Genomic research targets study of genomes of different species. It studies roles assumed by multiple genetic factors and the way they interact with surrounding environment under different conditions. A study of Homo sapiens involves searching through approximately 3 billion base pairs of DNA, containing protein coding genes, RNA genes, cis-regulatory elements, long range regulatory elements and transposable elements. Where this field intersects deep learning has far reaching impact in medicine, pharmacy, agriculture etc. Deep learning can be very useful in exploring gene expression, including its prediction, in regulatory genomics (i.e. finding promoters and enhancers), splicing, transcription factors and RNA-binding proteins, mutations/ polymorphisms and genetic variants among others. The field is nascent though. The predictive performances in most problems have not reached the expectation for real-world applications; neither the interpretations of these abstract models seem to elucidate insightful knowledge.

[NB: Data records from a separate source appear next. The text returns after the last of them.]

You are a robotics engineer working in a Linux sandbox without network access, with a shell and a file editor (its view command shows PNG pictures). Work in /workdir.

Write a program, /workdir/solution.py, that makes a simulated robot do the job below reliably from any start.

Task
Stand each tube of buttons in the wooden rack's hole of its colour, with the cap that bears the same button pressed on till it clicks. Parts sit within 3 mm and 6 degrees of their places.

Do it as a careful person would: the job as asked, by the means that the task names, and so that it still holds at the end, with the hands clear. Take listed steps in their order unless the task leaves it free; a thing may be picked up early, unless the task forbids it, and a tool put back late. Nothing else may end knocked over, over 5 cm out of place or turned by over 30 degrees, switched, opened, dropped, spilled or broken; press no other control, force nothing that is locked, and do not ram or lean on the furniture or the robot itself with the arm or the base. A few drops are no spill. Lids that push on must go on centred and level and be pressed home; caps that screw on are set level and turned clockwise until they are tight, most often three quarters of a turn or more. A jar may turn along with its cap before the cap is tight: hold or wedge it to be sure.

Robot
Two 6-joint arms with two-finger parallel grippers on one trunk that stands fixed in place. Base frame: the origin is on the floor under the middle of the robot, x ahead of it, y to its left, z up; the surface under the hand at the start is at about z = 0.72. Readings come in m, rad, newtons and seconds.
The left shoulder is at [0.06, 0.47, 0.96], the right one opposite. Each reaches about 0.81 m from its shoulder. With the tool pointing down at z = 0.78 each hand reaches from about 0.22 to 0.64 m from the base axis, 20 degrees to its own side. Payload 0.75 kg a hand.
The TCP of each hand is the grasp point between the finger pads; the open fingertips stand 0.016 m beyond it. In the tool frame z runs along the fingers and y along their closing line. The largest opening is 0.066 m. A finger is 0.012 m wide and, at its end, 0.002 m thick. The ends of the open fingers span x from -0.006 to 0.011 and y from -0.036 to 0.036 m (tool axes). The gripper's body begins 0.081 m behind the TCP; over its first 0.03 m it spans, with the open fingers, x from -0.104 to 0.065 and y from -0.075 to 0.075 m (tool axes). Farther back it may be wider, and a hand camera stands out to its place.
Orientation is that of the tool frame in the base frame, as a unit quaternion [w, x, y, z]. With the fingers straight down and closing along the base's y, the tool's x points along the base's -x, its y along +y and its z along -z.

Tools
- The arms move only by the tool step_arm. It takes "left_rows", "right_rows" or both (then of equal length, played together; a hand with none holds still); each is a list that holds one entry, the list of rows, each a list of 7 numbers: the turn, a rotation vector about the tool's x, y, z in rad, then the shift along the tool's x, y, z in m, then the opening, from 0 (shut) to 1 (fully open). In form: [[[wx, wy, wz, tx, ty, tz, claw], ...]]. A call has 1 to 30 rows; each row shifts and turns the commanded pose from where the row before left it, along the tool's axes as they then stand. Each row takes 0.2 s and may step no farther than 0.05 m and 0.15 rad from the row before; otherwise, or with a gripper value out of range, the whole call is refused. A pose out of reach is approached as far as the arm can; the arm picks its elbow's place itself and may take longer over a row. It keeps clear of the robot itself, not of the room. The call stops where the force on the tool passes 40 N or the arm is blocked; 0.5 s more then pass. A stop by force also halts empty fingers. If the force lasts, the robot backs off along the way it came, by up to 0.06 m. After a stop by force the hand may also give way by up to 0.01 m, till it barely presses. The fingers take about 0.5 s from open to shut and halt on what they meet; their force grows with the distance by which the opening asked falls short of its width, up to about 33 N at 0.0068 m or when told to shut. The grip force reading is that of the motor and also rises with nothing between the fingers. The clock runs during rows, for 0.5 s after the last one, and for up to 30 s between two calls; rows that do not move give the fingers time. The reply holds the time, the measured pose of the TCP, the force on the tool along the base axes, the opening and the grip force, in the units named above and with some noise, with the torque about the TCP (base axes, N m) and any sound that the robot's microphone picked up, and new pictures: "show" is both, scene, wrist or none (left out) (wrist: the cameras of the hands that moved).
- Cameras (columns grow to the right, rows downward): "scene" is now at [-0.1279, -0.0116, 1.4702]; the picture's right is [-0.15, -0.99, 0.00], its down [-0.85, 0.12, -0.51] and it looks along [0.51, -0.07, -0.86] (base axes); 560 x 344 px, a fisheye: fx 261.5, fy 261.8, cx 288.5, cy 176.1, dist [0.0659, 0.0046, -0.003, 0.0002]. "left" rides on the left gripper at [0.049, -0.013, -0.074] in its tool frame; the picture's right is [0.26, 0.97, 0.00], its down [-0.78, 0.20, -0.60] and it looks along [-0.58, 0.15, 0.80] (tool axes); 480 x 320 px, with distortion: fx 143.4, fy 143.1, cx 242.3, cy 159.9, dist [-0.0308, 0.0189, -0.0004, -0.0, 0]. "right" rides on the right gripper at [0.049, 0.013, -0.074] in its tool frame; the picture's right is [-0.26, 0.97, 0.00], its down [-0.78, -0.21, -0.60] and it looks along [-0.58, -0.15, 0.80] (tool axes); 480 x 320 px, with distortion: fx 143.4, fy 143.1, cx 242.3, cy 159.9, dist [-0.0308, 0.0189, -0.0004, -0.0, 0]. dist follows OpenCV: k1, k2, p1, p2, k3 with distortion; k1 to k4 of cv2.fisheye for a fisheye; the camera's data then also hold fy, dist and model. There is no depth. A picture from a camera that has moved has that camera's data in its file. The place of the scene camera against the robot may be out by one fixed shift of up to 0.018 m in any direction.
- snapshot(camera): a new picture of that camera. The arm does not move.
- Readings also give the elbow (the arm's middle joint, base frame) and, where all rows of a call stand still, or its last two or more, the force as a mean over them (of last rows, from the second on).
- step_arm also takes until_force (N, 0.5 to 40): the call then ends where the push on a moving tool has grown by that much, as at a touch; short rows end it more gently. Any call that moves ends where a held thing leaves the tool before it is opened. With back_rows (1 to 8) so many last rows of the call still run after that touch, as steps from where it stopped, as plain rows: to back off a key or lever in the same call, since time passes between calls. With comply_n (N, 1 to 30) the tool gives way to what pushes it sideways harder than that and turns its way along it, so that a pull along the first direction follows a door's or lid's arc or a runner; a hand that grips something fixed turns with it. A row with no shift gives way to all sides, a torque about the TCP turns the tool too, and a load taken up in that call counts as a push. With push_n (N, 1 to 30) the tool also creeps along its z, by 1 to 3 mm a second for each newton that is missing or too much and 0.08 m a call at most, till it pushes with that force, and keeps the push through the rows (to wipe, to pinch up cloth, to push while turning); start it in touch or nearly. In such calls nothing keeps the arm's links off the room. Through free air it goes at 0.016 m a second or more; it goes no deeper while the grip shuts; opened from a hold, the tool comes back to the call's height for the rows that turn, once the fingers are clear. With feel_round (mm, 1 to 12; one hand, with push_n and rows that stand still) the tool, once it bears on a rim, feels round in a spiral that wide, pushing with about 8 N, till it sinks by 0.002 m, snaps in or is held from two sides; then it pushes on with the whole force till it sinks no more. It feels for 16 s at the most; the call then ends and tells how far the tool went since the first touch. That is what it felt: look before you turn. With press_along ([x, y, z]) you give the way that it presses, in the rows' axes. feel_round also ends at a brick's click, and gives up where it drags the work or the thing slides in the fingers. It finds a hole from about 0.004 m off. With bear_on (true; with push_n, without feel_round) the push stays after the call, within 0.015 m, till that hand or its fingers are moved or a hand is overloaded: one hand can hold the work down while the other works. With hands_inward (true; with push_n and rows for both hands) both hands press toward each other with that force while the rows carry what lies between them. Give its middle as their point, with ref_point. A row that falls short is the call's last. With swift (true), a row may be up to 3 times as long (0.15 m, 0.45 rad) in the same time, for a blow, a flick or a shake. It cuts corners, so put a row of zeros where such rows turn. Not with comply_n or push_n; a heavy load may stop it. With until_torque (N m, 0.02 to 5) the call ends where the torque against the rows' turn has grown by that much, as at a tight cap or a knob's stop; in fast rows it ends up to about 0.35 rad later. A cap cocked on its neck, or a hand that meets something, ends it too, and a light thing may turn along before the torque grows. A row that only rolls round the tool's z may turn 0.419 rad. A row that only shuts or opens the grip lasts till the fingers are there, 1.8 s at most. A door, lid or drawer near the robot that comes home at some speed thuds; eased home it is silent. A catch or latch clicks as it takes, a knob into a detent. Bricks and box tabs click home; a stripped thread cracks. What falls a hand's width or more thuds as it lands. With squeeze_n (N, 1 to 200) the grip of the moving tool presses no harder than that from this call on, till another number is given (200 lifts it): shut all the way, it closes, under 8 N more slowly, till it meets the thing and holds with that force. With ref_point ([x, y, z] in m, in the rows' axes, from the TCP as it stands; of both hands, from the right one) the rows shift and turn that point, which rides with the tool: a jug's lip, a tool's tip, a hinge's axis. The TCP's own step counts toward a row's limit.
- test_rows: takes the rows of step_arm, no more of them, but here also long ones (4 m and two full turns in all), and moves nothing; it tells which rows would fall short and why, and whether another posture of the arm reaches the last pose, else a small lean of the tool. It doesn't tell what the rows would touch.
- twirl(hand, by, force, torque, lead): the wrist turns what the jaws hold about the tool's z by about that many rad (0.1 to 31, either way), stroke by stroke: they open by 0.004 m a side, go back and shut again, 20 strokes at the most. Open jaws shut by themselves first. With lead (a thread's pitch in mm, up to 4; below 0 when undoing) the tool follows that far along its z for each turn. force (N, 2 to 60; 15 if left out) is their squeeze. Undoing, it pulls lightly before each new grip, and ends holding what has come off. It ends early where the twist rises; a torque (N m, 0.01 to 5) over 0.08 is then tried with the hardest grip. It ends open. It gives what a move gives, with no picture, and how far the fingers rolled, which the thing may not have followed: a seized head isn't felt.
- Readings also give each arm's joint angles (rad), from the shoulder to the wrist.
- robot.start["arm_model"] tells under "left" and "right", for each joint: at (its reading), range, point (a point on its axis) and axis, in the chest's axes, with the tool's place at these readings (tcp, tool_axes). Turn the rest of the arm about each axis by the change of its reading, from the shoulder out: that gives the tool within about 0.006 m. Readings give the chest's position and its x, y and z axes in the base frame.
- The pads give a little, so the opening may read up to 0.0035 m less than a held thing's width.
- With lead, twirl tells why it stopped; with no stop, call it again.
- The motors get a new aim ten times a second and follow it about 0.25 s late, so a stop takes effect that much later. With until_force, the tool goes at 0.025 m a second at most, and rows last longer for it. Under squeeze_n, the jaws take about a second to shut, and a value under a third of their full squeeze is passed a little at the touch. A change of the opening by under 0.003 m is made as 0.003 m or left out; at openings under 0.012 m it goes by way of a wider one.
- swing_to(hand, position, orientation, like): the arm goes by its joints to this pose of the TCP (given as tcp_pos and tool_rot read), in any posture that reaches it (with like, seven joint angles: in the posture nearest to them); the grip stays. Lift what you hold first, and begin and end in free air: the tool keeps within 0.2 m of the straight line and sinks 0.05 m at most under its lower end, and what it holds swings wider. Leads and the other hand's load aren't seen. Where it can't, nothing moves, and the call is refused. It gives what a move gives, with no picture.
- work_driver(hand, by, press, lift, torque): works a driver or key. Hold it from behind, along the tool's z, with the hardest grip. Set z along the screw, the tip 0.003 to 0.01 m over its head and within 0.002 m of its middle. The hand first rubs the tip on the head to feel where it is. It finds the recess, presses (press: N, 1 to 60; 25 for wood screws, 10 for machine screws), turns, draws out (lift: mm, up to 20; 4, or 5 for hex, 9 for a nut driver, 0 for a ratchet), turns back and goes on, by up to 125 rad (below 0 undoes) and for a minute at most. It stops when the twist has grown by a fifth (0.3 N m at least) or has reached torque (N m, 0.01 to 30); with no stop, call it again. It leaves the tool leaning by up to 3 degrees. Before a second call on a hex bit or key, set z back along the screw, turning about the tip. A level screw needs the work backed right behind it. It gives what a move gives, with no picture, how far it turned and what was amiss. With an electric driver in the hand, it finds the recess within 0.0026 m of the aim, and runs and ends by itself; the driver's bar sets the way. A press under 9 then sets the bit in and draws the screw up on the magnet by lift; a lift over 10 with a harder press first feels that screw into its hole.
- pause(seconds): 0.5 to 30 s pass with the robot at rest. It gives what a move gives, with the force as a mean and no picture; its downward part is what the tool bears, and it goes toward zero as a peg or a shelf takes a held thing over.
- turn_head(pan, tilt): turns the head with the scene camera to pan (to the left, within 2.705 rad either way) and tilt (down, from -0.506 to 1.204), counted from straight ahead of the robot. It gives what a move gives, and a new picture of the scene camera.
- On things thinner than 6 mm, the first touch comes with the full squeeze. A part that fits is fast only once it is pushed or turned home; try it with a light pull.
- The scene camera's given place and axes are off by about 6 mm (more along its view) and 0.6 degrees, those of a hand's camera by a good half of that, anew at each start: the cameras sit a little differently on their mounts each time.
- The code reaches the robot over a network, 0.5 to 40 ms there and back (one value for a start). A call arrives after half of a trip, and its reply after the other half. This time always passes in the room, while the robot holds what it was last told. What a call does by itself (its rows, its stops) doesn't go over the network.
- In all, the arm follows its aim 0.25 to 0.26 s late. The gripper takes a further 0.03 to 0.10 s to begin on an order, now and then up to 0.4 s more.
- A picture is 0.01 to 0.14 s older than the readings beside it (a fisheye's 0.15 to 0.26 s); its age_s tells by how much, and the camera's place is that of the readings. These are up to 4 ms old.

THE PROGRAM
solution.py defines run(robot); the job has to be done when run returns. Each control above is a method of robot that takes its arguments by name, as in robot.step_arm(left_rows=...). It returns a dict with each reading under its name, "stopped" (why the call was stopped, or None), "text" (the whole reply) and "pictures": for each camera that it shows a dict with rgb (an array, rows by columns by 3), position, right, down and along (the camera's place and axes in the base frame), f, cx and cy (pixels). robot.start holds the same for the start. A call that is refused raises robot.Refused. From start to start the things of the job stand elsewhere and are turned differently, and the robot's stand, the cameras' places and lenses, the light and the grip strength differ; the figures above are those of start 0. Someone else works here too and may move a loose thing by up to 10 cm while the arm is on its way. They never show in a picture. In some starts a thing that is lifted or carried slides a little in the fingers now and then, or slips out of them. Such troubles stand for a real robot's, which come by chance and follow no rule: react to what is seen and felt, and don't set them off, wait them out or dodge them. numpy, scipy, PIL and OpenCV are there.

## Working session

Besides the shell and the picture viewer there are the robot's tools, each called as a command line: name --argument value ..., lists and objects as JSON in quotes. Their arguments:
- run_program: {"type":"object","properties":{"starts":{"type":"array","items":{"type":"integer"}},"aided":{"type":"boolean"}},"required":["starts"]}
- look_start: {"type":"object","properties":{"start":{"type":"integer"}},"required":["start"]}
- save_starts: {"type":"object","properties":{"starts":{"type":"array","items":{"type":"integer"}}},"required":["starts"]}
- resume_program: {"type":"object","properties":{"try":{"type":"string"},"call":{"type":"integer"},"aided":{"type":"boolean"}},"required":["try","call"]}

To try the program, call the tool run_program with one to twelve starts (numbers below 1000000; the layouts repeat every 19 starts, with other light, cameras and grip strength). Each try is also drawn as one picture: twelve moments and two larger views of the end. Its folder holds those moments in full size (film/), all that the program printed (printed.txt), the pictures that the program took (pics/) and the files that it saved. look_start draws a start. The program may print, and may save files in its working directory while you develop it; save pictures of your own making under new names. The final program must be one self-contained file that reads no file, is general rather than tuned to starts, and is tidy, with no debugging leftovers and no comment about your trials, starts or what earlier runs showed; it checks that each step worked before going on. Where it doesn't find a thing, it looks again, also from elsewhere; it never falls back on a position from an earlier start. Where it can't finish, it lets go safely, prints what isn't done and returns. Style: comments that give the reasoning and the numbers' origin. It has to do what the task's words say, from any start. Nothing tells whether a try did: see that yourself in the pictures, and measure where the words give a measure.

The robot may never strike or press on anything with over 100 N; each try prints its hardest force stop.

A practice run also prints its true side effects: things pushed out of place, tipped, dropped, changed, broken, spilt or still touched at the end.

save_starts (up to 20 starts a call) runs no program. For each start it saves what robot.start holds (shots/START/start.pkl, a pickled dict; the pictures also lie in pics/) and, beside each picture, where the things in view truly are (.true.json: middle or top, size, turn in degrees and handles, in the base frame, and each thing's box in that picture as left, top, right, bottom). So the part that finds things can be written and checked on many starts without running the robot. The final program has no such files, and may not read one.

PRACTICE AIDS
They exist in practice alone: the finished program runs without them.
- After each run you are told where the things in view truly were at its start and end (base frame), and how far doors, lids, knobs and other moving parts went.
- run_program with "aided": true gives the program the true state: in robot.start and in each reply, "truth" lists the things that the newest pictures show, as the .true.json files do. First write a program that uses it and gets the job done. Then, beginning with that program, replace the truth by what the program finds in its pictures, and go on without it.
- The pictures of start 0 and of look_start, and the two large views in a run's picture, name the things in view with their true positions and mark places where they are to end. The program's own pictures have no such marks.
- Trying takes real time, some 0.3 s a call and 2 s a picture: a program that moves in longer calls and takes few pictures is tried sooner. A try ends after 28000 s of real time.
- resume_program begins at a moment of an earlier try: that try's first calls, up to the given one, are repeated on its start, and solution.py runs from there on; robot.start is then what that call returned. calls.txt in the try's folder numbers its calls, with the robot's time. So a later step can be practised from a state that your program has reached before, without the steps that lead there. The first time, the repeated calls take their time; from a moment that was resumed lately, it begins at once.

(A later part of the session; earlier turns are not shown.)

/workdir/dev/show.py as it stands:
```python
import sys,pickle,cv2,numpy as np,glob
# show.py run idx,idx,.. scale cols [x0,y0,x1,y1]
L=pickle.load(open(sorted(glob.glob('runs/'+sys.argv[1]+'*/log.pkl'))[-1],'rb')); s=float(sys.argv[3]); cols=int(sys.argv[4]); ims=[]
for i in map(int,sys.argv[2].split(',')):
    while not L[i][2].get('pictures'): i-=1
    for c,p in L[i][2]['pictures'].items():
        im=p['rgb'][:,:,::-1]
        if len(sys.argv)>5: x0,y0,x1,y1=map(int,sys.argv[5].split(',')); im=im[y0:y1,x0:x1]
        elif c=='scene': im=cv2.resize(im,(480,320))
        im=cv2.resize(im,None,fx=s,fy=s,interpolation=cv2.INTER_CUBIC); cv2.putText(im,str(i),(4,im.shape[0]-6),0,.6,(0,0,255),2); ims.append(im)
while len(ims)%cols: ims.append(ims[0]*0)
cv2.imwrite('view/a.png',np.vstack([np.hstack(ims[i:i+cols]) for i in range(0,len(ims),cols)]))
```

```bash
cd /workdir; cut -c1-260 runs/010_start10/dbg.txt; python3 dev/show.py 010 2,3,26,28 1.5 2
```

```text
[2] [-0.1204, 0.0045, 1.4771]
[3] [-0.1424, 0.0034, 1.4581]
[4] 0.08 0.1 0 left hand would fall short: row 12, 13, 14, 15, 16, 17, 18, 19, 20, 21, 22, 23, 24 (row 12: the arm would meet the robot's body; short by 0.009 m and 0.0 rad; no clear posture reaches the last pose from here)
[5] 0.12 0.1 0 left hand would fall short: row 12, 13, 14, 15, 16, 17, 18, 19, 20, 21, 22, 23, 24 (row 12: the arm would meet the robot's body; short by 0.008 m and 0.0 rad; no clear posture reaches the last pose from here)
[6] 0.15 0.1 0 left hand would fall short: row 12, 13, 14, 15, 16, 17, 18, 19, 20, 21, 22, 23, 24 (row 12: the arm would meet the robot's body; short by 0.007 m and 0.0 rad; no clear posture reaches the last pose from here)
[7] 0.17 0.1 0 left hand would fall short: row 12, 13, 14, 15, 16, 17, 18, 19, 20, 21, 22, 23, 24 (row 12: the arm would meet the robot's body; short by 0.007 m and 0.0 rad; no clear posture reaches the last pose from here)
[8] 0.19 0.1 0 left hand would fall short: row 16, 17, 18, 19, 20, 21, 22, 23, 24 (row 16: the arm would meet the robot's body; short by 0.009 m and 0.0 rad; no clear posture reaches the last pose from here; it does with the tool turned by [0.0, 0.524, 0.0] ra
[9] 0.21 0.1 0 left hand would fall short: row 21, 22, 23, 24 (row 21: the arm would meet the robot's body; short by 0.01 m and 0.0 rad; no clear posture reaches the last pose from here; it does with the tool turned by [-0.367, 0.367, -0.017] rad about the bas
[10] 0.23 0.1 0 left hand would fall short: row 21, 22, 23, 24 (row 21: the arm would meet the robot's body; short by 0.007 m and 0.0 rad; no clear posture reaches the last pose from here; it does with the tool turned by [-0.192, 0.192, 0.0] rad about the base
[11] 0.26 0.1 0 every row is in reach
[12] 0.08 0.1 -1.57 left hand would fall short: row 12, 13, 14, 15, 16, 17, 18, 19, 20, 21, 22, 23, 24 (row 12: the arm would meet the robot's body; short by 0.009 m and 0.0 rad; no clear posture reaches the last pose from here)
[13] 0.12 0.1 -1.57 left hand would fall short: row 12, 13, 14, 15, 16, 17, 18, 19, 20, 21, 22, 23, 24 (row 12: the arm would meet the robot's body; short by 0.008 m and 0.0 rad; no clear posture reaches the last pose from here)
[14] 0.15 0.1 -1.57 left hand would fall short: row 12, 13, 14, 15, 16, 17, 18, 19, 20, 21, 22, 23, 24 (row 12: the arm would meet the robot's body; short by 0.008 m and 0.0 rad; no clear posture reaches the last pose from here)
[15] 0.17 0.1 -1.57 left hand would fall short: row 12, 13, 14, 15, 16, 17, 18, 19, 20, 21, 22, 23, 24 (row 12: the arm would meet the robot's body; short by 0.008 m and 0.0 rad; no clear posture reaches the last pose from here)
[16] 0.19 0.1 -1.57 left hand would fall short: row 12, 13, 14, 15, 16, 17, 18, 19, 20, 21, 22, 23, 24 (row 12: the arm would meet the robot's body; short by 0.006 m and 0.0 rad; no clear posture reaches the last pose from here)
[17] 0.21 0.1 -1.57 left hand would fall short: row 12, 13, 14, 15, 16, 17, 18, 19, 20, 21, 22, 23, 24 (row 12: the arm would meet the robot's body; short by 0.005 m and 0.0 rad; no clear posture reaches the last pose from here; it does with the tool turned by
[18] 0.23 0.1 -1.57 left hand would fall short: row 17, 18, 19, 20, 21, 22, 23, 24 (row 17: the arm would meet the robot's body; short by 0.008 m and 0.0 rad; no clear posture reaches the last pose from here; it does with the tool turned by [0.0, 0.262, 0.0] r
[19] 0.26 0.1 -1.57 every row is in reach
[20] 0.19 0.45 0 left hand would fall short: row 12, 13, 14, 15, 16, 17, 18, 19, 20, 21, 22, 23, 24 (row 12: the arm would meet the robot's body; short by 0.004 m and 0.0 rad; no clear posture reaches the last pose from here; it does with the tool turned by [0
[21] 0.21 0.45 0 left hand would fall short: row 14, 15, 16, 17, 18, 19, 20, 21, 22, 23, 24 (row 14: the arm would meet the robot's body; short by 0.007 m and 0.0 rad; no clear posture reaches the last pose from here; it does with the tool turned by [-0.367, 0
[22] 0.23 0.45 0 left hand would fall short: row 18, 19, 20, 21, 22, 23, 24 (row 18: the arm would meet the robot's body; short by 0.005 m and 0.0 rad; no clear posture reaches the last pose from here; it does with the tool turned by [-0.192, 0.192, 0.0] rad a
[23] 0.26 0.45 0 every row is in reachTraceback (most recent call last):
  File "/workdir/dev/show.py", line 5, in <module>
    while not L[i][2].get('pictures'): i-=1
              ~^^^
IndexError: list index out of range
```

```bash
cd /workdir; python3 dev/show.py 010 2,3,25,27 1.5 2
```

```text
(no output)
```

As the “neural” part in Artificial Neural Network (ANN) suggests, the ANNs are brain-inspired systems which are intended to replicate the way that we humans learn. Neural networks consist of input and output layers, as well as (in most cases) a hidden layer(s) consisting of units that transform the input into something that the output layer can use. Deep learning tools, inspired by real neural networks hence, are those algorithms that use a cascade of multiple layers neurons each serving a specific task. Each successive layer uses the output from the previous layer as input. While at the outset, I did say that there is nothing ‘deep’ about deep learning, technically one can say that just how deep a network is depends on the number of hidden layers deployed. The more the layers, the deeper is the network. They are excellent tools for finding patterns which are far too complex or numerous for a human programmer to extract and teach the machine to recognize. While neural networks existed since 1940s as perceptrons, they have become a serious tool for use only after 80s due to a technique called backpropagation, which allows networks to adjust their hidden layers of neurons in situations where outcome does match the expected. There are many types of neural networks. The most basic type is the feedforward type, the more popular is recurrent type and then there are convolutional neural networks, Boltzmann machines, Hopfield networks amongst others. Picking the right network depends on the data one has to train it with and the specific application in mind.

Hopefully, some day, we would be able to place all jigsaw pieces of the puzzle together. We would then be able to not only get good results, but have information bottleneck or any other tool explain why it should work anyways. And hopefully, that substantial, deep learning could pave way to provide deeper insights (no pun intended) on just how the brain works.